Introduction
The mammalian immune system is incredibly effective
at fighting and preventing infection. In an environment literally saturated
with pathogens and potential pathogens, most individuals experience only a
few short-lived incidents of infection. Often, what defines an organism as
pathogenic or non-pathogenic is simply its ability to evade the immune system.
Similarly severe immunocompromise such as HIV infection or that brought about
by chemotherapy demonstrates how effective the immune system is: individuals
lacking a functioning immune system suffer many more and many more serious
infections than a healthy individual.
Divisions in the Immune System
The Immune system is typically broken down in
two ways:
1. Innate and Acquired Immunity; and
2. Humoral and Cell-Mediated
Immunity (CMI)
Both of these divisions are slightly false as
the immune system is really one highly interactive system. However they are
often used and are useful in understanding the different ways in which the body
responds to different infections.
1. Innate and Acquired Immunity
By definition, Innate Immunity is immunity
to infection that is present from birth. It is not antigen-specific and does
not improve with exposure to an infection. It also includes what one might
term non-immunological means of resisting infection; such as the skin
and stomach pH which is a vital part of protecting the body from infection.
Acquired Immunity (or adaptive Immunity) depends on lymphocytes.
Both B- and T-lymphocytes are antigen specific. Each lymphocyte responds to
one antigen only hence the term antigen-specific. For each antigen that the
acquired immune system responds to, there is a lymphocyte with that antigen
specificity. The ability of these single specific cells to multiply is a key
feature of how the immune system works.
This division is slightly artificial,
however, as both the innate and the acquired systems use many of the same cells
and plasma factors and the acquired system is built on the innate one.
2. Humoral and Cell Mediated Immunity
These terms apply mostly to the acquired immune
system. Humoral means chemical immunity: by use of soluble factors found in
blood plasma. Cell-mediated means that the immunity is derived from the properties
of cells. This terminology is misleading as both the humoral and the cell-mediated
immune systems both use cells and both use soluble factors to fight invading
organisms. The definition depends on the mechanism by which the pathogen is
killed. The humoral system uses antibodies to attack pathogens, whereas the
primary mechanism of attacking pathogens in the cell-mediated arm is via cytotoxic
T cells. The humoral immune system is primarily responsible for killing bacterial
pathogens, whilst the cell-mediated system provides immunity to viruses.
Clonal Selection Theory
Clonal Selection Theory
is the basis of adaptive (acquired) immunity. It was first proposed by Macfarlane
Burnet in 19571- and he subsequently won the 
Nobel prize for his
work.
Figure 1 is a simplistic
illustration of how clonal selection works. Each of the naïve lymphocytes
at the top of the diagram has a different coloured receptor, indicating the
fact that each receptor binds to a different antigen.

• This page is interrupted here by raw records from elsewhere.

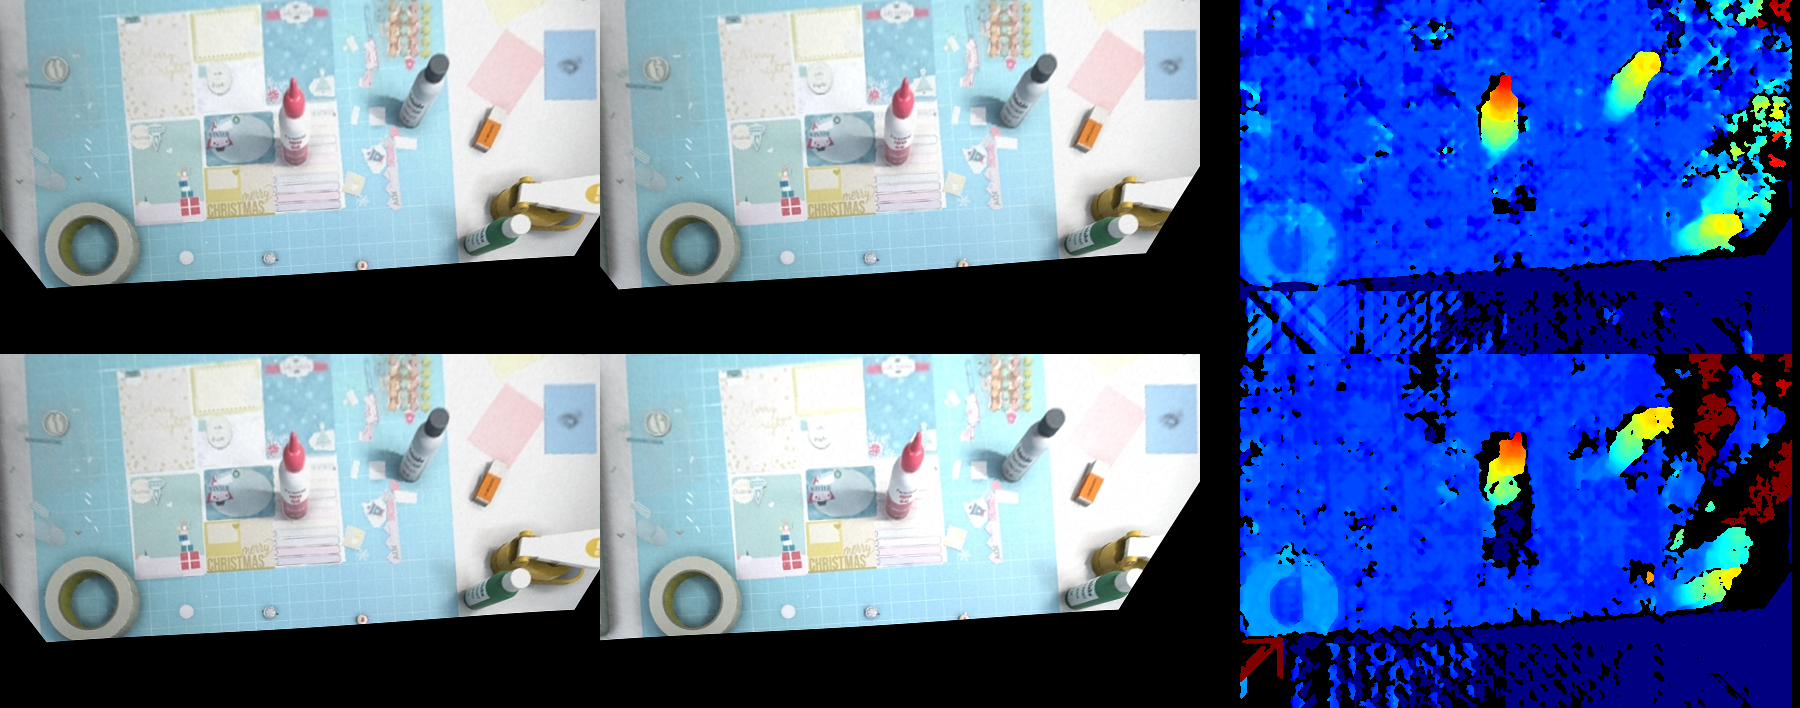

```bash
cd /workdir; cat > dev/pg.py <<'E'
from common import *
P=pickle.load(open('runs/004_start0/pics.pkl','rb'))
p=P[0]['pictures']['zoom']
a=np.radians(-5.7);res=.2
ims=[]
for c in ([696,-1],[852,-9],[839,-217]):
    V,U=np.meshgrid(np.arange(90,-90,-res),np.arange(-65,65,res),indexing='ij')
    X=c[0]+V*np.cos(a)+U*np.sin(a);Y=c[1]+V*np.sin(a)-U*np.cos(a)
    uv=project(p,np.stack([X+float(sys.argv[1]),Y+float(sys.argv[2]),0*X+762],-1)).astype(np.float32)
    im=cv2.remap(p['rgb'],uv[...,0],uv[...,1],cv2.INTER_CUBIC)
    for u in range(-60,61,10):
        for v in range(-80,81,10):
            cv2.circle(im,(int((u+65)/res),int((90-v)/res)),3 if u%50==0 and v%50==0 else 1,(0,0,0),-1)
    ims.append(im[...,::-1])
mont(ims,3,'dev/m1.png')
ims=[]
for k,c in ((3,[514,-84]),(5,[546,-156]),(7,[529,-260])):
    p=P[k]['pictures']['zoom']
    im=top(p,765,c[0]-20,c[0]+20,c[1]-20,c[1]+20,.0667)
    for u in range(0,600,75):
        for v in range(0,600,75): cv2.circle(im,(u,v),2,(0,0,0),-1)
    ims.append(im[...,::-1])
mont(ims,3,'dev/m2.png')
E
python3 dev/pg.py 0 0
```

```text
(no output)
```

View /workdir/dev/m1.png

The binding of antigen to that receptor causes
division of that cell and differentiation into effector cells and memory
cells. These cells all have the same antigen receptor and hence the same
antigen specificity.
The effector cells are relatively short lived
whilst the memory cells persist for many years. In the advent of subsequent
activation by the same antigen the cells again divide and produce effector
cells.
In figure 1, the lymphocytes are
B-lymphocytes as they produce antibody but the same principal applies to
T-lymphocytes. The binding of antigen triggers replication of lymphocytes.
Cytokines
The cells of the immune system work in a
coordinated fashion. This is possible because they communicate via small
proteins known as cytokines. (Greek: cyto-cell, kine-communicate). One
cell will release these proteins and they then bind to specific receptors on
the target cell. Some of the cytokines
are known as interleukins (inter-between, leukin – white cell). The interleukins
were numbered: IL-1, IL-2, IL-6 etc. Confusingly some of these also have
alternative names, such as IL-15 which is also know as T-cell growth factor.
This second name is quite useful, as it indicates the function of IL-15, namely
to promote the growth of T-lymphocytes.
CD Molecules
There are over 200 CD molecules. They are known
by a number, for example CD-4, CD-8, CD-52 etc. The names are entirely uninformative
in terms of their function and are historic, reflecting that each of these
molecules was identified by mono-clonal antibody technology. There were named
in the order they were discovered. All of them are proteins or glycoproteins
that are found on the surface of cells.